Au-delà de l’éradication de la pauvreté, les recherches des lauréats de cette année pourraient inspirer les responsables politiques à travers le monde à tendre vers une évaluation et une conception au préalable des programmes plus systématiques, afin que les chercheurs, et la société plus largement, apprennent à mieux allouer les ressources rares vers des usages alternatifs. Cependant, cette révolution méthodologique devrait être vue comme un complément, et non un substitut, aux approches alternatives.
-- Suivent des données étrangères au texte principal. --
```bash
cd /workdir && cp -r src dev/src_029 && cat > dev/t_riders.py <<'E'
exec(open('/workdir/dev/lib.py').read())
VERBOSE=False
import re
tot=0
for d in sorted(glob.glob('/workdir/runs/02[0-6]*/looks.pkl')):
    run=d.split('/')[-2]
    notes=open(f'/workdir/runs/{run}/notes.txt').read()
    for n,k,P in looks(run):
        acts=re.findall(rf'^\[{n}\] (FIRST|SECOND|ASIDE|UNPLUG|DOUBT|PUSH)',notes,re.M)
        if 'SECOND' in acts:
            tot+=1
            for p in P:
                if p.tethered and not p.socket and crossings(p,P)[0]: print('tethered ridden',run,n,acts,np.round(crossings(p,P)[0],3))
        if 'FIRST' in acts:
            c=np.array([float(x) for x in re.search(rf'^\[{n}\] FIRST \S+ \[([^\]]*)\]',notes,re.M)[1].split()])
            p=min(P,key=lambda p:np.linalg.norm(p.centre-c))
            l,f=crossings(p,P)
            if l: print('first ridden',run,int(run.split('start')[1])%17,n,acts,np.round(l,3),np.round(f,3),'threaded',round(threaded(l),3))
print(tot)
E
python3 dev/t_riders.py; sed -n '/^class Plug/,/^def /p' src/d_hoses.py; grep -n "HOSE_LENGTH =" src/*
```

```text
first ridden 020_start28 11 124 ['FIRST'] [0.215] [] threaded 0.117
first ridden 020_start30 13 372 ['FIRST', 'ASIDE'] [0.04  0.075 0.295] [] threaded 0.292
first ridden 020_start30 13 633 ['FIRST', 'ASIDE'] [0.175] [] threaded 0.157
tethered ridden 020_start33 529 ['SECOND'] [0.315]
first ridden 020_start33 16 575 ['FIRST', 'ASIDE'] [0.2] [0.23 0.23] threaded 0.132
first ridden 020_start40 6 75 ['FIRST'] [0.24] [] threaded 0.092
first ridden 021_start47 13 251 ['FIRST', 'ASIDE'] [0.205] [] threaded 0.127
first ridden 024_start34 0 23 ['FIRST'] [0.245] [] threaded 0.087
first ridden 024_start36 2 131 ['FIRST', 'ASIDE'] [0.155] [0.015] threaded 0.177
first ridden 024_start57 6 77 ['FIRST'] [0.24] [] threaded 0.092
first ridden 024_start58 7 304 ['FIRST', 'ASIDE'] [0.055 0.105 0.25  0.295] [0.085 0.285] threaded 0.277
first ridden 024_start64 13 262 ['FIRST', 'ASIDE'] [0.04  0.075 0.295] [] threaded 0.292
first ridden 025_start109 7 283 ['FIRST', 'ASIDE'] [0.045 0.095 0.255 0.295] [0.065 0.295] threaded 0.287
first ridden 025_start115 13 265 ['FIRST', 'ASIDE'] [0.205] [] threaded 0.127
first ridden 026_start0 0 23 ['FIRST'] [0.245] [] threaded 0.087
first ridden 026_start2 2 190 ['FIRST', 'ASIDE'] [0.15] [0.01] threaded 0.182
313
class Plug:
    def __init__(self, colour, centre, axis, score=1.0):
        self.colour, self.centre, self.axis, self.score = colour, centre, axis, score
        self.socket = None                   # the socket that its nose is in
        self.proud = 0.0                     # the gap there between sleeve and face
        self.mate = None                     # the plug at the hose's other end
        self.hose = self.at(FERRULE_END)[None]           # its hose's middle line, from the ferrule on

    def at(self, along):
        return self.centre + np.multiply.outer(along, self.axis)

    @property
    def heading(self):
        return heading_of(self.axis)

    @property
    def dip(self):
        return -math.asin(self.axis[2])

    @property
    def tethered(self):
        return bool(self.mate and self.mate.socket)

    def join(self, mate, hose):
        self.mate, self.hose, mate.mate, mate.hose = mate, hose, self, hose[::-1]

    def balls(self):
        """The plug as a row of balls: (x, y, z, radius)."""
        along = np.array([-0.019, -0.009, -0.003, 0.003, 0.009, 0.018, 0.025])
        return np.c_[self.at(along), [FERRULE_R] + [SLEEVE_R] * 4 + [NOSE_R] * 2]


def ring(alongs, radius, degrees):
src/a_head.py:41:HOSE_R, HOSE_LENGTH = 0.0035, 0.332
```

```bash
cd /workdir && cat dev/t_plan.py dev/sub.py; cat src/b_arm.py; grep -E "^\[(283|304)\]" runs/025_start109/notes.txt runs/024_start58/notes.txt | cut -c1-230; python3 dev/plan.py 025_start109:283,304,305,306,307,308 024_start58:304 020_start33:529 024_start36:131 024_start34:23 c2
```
Pour citer un camarade Nobel Angus Deaton, les conclusions tirées d’expérimentations sur le terrain font face à deux problèmes : l’incapacité à généraliser et la question d’échelle. Le premier, ou la « validité externe » comme disent les économistes, signifie que ce qu’on apprend dans un village rural du Kenya n’est pas toujours utile pour comprendre l’extrême pauvreté dans une autre région ou pays. Le deuxième signifie que des programmes qui produisent certains effets sur de petits groupes peuvent produire des résultats différents au niveau macroéconomique. De plus, cette méthode n’est pas toujours disponible pour évaluer des politiques dans d’autres domaines, par exemple la politique monétaire, où les approches expérimentales sont beaucoup plus difficiles à mettre en oeuvre. 

Malgré ces réserves, les recherches de Abhijit Banerjee, Esther Duflo et Michael Kremer nous amènent à repenser la pauvreté en développant les outils et méthodes disponibles pour rechercher ses causes et les meilleurs moyens pour l’éradiquer. Leur approche est une inspiration pour nous tous afin de repenser, en tant que consommateurs, employés, managers, PDGs, politiques et citoyens, comment nous pouvons unir nos efforts pour améliorer la société avec pragmatisme, sans tomber dans les postulats et le dogmatisme idéologique stériles.